Compelling news from the refugee and migrant sector

Vale Barbara Harrell-Bond

31 July 20180 comments

The humanitarian world this week farewelled an inveterate champion of refugees in Dr Barbara Harrell-Bond; the first humanitarian academic and activist to argue that refugees were not helpless victims but individuals with strengths and resilience.

Dr Harrell-Bond worked tirelessly for more than 35 years to improve protections for refugees, to ensure that their voices were heard not only in academic research but in real-world policy debates.

She died recently at her home in North Oxford, UK.

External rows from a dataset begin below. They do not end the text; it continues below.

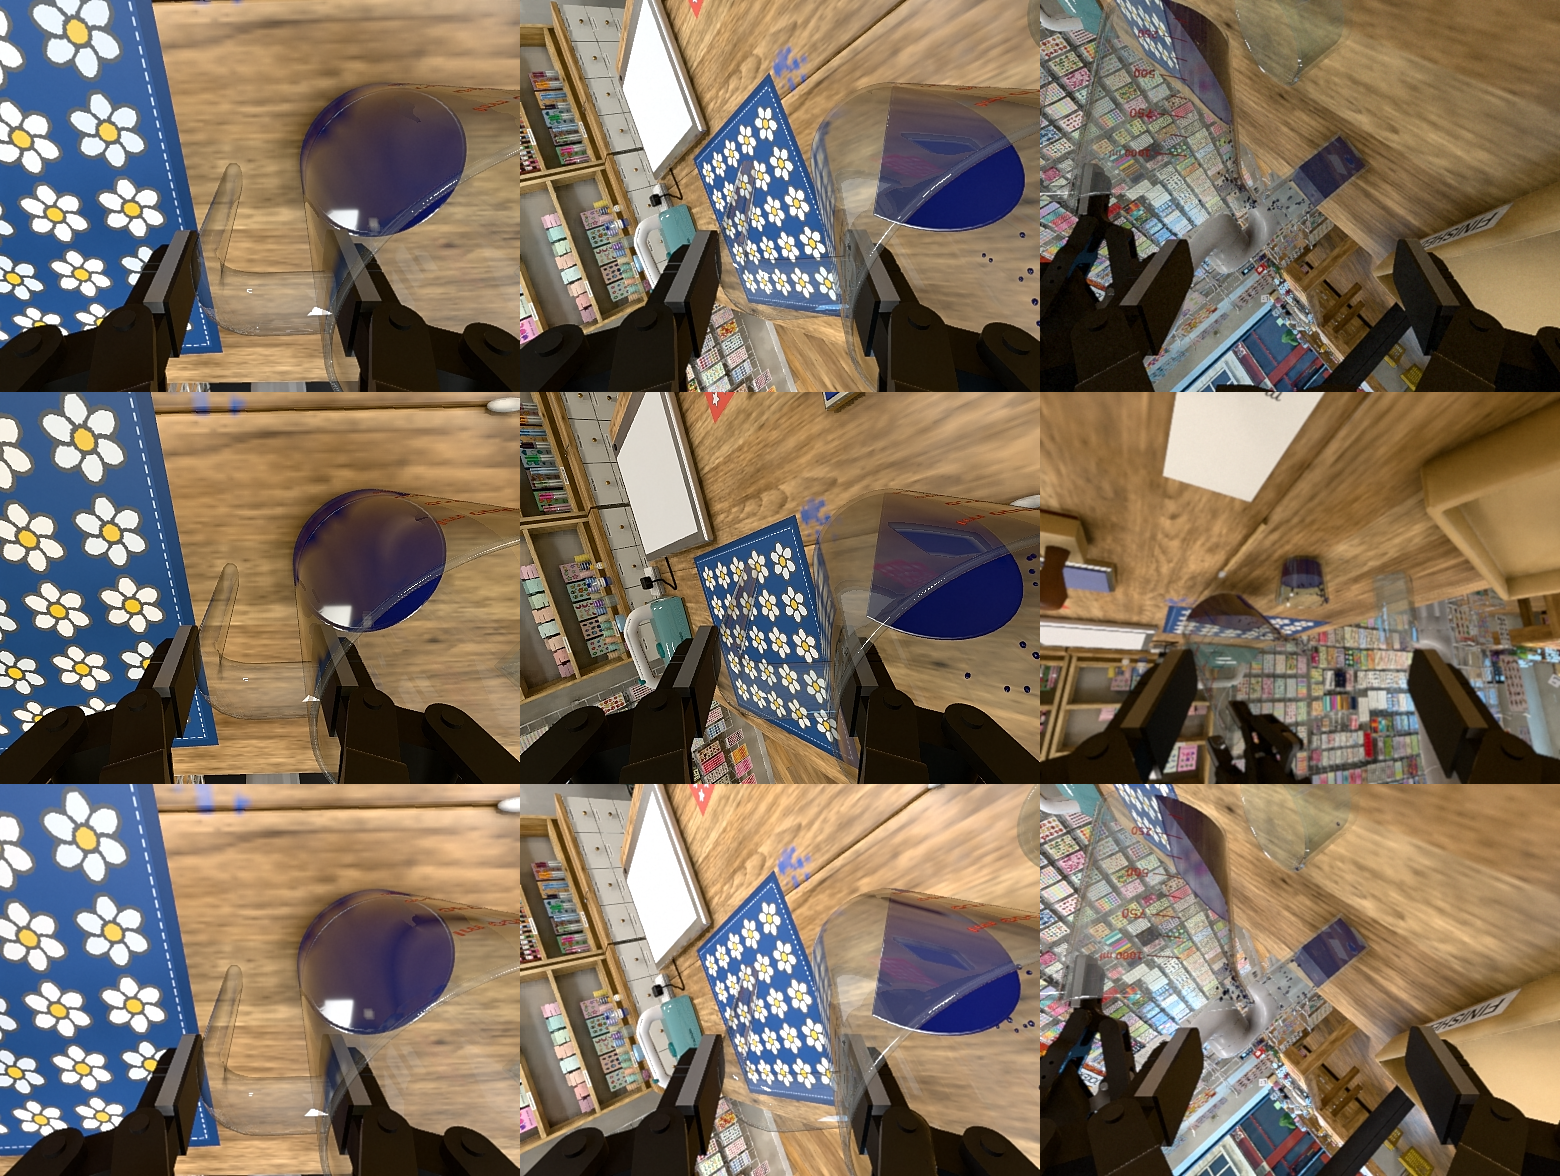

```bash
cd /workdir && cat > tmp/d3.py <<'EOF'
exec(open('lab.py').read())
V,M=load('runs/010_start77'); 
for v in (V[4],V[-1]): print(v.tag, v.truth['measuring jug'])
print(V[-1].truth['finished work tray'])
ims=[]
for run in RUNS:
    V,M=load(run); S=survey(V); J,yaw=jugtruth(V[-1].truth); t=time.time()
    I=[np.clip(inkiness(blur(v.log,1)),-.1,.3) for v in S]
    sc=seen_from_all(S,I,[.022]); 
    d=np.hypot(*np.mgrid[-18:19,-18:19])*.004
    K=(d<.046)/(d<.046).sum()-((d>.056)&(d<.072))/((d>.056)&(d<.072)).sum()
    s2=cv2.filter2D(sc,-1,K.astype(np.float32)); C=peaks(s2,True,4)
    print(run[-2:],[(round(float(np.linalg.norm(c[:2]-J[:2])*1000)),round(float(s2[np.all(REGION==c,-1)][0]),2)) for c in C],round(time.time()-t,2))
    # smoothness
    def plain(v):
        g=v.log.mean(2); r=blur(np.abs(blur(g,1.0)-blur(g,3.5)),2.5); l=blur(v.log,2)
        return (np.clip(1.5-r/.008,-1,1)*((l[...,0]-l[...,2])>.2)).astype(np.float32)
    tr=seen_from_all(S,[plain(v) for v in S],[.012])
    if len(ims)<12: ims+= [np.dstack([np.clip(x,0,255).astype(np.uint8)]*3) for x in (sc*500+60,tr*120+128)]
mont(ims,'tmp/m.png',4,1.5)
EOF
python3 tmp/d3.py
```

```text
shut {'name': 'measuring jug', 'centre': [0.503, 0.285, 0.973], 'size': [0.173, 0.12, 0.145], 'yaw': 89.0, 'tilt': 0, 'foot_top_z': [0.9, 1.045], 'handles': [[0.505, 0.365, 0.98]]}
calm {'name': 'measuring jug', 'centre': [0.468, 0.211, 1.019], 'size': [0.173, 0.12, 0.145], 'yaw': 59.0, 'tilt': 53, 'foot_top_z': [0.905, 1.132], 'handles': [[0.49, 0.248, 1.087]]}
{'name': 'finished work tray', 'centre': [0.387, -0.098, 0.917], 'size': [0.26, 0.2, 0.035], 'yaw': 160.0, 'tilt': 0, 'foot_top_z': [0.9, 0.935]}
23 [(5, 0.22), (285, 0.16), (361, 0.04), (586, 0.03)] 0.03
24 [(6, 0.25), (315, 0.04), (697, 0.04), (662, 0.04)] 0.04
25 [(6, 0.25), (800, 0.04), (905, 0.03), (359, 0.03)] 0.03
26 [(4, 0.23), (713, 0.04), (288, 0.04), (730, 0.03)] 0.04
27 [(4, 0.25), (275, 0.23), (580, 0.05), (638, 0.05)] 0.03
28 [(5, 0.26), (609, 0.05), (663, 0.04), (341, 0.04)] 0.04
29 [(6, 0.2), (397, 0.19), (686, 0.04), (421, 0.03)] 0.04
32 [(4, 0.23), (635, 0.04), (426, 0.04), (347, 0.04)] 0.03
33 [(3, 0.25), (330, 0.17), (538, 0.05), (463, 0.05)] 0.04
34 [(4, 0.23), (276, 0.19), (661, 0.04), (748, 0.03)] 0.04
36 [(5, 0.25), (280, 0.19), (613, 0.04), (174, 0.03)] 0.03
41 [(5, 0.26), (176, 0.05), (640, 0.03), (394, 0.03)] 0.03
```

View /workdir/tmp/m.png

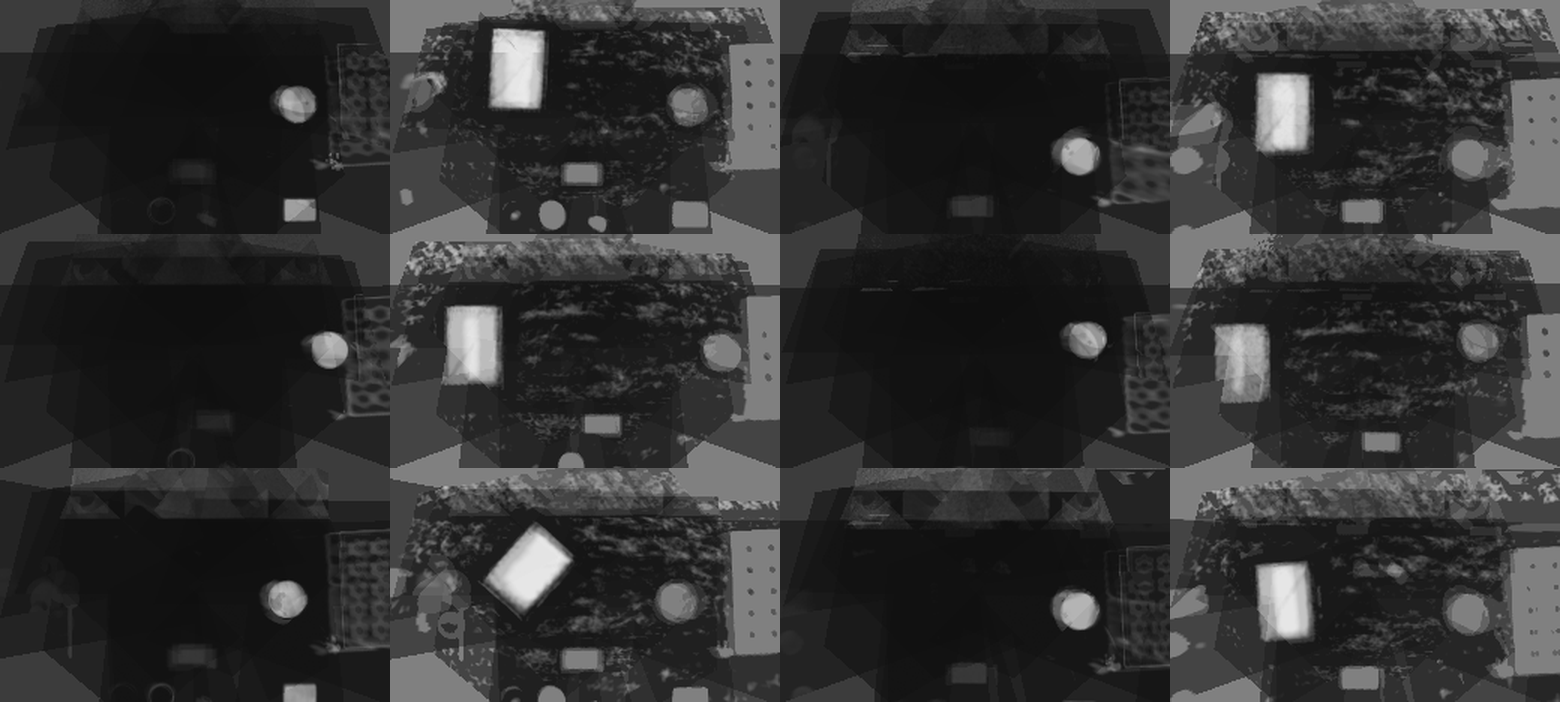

Her research and teaching were inspirational to generations of scholars and aid workers and colleagues say she always spoke truth to power, taking on donor governments, UN bodies, large non-governmental organisations, and countries hosting refugees alike.

Her work and activism, backed by robust evidence, served as an example to generations of people working in the refugee sector.

She trained as a legal anthropologist at Oxford University under the supervision of eminent anthropologist Edward Evan Evans-Pritchard in the 1960s.

Dr Harrell-Bond went on to establish the Refugee Studies Program at Oxford, now known as the Refugee Studies Centre.

Her seminal 1986 book ‘Imposing Aid: Emergency Assistance to refugees’ was based on research she and some Oxford University students and local researchers conducted in what is now South Sudan.

In it, she made the argument that refugees are not helpless victims, but have agency, resilience, and dignity, and that this must be the starting point for any assistance.

In doing so, she largely began the ‘strengths-based’ movement that now is widely adopted in humanitarian work.

Dr Harrell-Bond’s research and teaching were inspirational to generations of scholars and practitioners of refugee and forced migration studies.

She was part of the team that founded the ‘Journal of Refugee Studies’ and the ‘Forced Migration Review’ – the world’s pre-eminent academic and practitioner publications on refugees and displacement.

She also set up the ‘Rights in Exile’ web portal that provides essential information and a network of experts who provide pro bono legal assistance to asylum seekers.

She died just before the launch of a new film about her life, ‘Barbara Harrell-Bond: A Life Not Ordinary.

The film traces her career from her initial engagement with the civil rights movement in the US in the late Fifties, to her move to the UK in the mid-Sixties where she studied social anthropology at the University of Oxford.

The film also follows her on her travels to West Africa where she carried out much of her academic research.